Sebetulnya dia malu juga, tapi dia tahu persis, murid-muridnya emang banyak
yang miskin, sehingga emang banyak yang minta makan pada orang lain.
Saya nggak
mau berbaik hati. Saya ingin uang saya,” teriak lelaki itu lebih keras lagi.
Semua
perkataan Hatim untuk membujuk lelaki si pedagang itu nggak membawa hasil.
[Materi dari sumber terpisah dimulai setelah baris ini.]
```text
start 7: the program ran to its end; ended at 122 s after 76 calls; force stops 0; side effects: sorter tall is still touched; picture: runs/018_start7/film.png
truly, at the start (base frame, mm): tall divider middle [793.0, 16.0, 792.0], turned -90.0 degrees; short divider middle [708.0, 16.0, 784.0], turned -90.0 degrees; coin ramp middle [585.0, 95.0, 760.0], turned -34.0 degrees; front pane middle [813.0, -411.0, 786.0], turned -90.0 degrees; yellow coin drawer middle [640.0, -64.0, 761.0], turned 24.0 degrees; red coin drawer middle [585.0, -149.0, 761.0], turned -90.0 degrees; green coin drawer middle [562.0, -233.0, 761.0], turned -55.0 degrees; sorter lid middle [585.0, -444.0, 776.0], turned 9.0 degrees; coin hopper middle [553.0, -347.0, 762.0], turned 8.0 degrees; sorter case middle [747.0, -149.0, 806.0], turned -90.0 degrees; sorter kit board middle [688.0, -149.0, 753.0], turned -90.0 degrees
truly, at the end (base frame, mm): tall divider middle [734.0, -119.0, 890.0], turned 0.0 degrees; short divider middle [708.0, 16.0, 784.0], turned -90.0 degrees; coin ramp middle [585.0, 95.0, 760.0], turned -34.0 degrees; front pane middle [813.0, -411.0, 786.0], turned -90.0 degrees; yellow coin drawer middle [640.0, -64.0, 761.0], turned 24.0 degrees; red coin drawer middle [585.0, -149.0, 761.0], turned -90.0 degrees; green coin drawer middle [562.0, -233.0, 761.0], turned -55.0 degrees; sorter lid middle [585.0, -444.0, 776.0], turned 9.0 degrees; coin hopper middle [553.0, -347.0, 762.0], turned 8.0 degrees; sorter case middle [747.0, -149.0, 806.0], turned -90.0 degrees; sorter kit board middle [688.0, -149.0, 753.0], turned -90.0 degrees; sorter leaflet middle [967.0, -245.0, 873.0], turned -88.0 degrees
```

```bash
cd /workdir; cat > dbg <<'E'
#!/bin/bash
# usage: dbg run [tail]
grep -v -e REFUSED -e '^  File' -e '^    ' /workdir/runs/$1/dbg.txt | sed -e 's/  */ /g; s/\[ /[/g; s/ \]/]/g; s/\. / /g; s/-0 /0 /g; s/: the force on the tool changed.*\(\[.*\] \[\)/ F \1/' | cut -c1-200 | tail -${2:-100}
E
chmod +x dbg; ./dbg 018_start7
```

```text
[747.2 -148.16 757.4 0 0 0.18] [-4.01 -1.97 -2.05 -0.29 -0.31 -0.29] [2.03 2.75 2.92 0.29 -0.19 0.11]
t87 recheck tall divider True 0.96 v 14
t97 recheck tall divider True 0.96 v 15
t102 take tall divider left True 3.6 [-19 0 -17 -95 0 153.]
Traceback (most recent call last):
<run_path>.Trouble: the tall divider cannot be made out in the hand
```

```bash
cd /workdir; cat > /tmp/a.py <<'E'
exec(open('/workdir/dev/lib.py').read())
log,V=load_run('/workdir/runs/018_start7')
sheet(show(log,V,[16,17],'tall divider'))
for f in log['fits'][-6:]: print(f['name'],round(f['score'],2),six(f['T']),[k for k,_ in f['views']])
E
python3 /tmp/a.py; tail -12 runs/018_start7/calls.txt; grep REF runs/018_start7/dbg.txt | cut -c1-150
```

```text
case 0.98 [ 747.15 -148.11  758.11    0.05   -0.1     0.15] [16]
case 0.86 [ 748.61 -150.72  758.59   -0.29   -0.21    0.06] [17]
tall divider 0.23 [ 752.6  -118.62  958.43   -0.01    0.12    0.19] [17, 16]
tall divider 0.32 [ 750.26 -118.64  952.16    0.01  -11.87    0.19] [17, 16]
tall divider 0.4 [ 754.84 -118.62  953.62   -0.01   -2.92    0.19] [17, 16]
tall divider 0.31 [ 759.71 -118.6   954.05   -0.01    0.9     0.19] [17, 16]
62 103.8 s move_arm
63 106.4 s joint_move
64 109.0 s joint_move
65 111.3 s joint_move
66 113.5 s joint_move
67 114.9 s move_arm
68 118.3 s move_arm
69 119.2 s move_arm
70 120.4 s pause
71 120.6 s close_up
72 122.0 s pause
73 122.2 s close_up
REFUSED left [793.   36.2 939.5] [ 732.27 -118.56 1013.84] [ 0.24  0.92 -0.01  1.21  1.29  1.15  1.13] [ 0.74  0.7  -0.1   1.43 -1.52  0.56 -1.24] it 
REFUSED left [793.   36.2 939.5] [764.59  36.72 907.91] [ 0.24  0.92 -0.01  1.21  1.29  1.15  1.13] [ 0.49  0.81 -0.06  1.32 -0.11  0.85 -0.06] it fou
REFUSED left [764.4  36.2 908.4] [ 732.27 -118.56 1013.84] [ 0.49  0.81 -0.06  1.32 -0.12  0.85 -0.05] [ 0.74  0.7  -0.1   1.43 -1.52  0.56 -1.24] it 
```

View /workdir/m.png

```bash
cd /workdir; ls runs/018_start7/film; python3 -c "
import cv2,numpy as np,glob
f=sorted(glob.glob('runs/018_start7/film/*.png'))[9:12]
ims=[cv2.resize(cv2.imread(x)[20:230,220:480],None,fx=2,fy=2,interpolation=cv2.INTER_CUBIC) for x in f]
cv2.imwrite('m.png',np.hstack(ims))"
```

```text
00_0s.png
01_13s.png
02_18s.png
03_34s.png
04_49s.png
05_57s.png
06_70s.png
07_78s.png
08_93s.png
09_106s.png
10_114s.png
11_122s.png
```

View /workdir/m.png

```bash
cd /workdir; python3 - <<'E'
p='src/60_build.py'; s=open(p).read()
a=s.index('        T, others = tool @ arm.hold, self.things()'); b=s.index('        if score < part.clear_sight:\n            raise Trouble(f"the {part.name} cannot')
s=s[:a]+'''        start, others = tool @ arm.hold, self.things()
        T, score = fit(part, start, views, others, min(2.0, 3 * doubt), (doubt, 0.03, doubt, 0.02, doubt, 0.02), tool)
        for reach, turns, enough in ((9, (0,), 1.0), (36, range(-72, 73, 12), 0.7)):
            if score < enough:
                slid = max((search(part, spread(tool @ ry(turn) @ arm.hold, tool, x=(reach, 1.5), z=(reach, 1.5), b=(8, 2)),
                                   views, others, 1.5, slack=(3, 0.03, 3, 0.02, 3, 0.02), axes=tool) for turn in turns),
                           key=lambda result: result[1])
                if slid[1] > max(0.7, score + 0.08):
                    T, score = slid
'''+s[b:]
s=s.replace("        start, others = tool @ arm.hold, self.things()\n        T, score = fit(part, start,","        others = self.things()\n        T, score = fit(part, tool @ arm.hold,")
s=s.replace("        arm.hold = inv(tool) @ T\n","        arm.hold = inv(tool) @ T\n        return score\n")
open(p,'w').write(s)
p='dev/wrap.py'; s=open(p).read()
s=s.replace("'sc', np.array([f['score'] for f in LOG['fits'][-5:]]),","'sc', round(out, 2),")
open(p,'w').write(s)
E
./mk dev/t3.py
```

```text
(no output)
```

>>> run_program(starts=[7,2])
Lama-lama, Hati kesel juga. Ini orang kok gak tahu diri bener, sih? Hatim pun
marah. Seketika itu juga ia melepaskan jubahnya dan melemparkannya ke tanah
ditengah-tengah pasar itu. Seketika, jubah itu penuh dengan koin-koin emas.
“silakan,
ambillah yang menjadi hak kamu, jangan lebih! Kalo nggak, tangan kamu bakal
lemah lunglai!” Kata Hatim dengan keras.
Si pedangan
itu buru-buru memunguti koin-koin emas itu sampai sejumlah haknya. Tapi, nah,
ini dia, keluar sifat dasar manusianya: rakus! Si pedagang itu masih juga
ngambil yang bukan haknya! Seketika itu juga, tangannya menjadi lemah lunglai
nggak berdaya.
Sahl
dan Amir yang Betobat
Sahl ibn ‘Abd Allah ibn
Yunus, Abu Muhammad al Tustari (wafat pada 283 H), biasa dipanggil Sahl At
Tutari, adalah seorang sufi yang dijuluki Shaykh al- ‘arifin, dan Shuufi al
Zahid.
Sejak
kecil, umur 3 tahunan, ia sering terbangun di tengah malam, melihat pamannya,
Muhammad ibn al-Sawwar, melakukan shalat malam. Diceritakan ia telah menghafal
al Qur’an dalam usia 7 tahun, dan hidup sejaman dengan Imam Abu Dawud, seorang
imam hadits yang kondang. Ia besar dibawah bimbingan seorang sufi uang juga
kondang, Dhu al-Nun al-Misri.
Nah,
seperti juga orang-orang saleh pada jamannya, Sahl terkenal maqbul do’anya.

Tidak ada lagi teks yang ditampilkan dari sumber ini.